It is advantageous, if the ratio of the quantity of air introduced into the combustion chamber to the quantity of fuel introduced into the combustion chamber is ascertained with the aid of an oxygen sensor, an engine speed fluctuation in the combustion cycle in question, and/or a pressure sensor in the combustion chamber. An oxygen sensor is, for example, already present in an internal combustion engine. An engine speed fluctuation is caused, for example, when a torque that is too low is generated due to too small a quantity of fuel in the combustion chamber during combustion. Using the pressure sensor, a pressure of the air-fuel mixture in the combustion chamber may be ascertained, the pressure being influenced by the fraction of fuel in the mixture. As a rule, the ratio may be determined sufficiently accurately with the aid of one of the methods, but the use of a plurality of these methods may be more accurate.

The type of fault is preferably ascertained for each combustion chamber of the internal combustion engine. In this manner, e.g., each of the fuel injectors of the internal combustion engine may be monitored. In the case of a common fuel injector for a plurality of combustion chambers, then, for the manifold injection, it may also possibly be sufficient to take the measurement for pure manifold injection only once, while, for the pure direct injection, it is taken for each combustion chamber. Nonetheless, in the case of the manifold injection, the measurement may also be taken for each combustion chamber, in order to obtain more accurate values.

If the ratios of the quantities of air introduced into the combustion chambers to the respective quantities of fuel introduced into the combustion chambers are ascertained with the aid of an oxygen sensor for a plurality of combustion chambers, then the corresponding ratios of the individual combustion chambers are advantageously ascertained in view of valve control times, gas transit times, and/or reaction times of the oxygen sensor. In this case, use is made of the fact that in view of the gas transit times and, e.g., the exhaust valve opening times, the air-to-fuel ratio value of an individual combustion chamber may be deduced when the air-to-fuel ratio signal is highly resolved over time. In this manner, the example method according to the present invention may also be executed, if only one oxygen sensor is provided for a plurality of combustion chambers, that is, not a separate oxygen sensor for each combustion chamber.
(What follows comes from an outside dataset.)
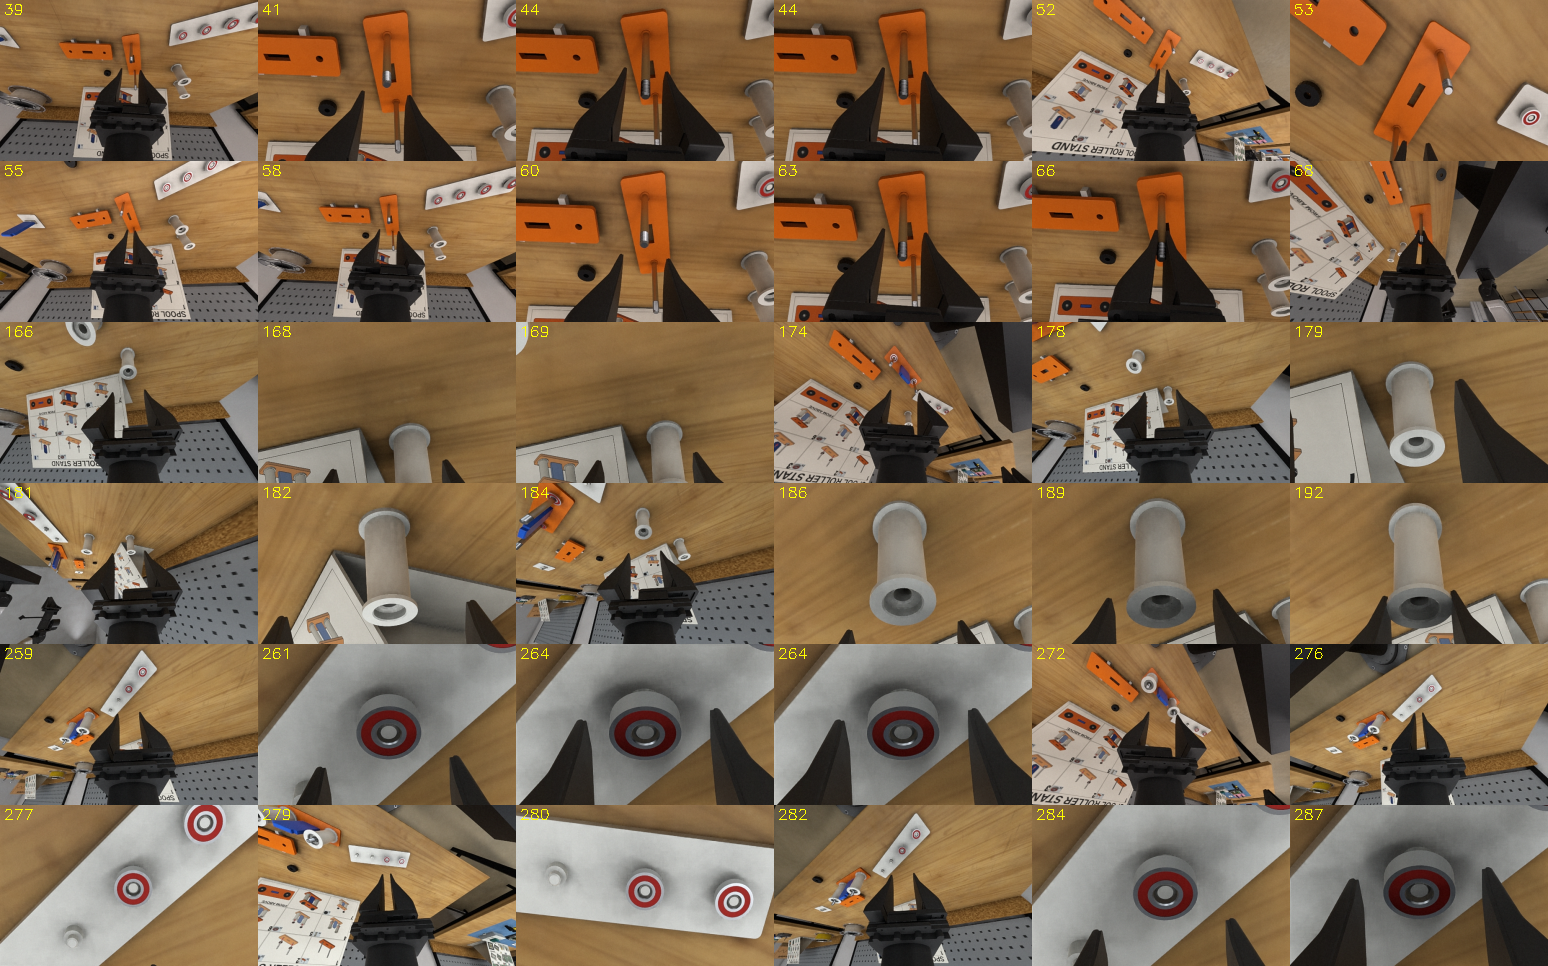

It is advantageous when differences of the values from the comparison values and/or from each other are ascertained relatively or, in particular, ascertained absolutely, when, in the two combustion cycles, at least substantially the same fuel quantity and air quantity are specified. When relative differences are used, possible incorrect results, which, for example, in the case of different fuel quantities for the two combustion cycles, e.g., with different torque requests to the internal combustion engine, may be prevented. However, in the case of fuel quantities that are at least substantially equal, e.g., in the case of consecutive combustion cycles, absolute differences may be used, with the aid of which more accurate results may be obtained, generally.

An arithmetic unit of the present invention, e.g., a control unit, in particular, an engine control unit, of a motor vehicle, is configured, in particular, in the form of software, to implement a method of the present invention.

The implementation of the method in the form of a computer program is also advantageous, since this generates particularly low costs, in particular, if an implementing control unit is still used for other tasks and is therefore already present.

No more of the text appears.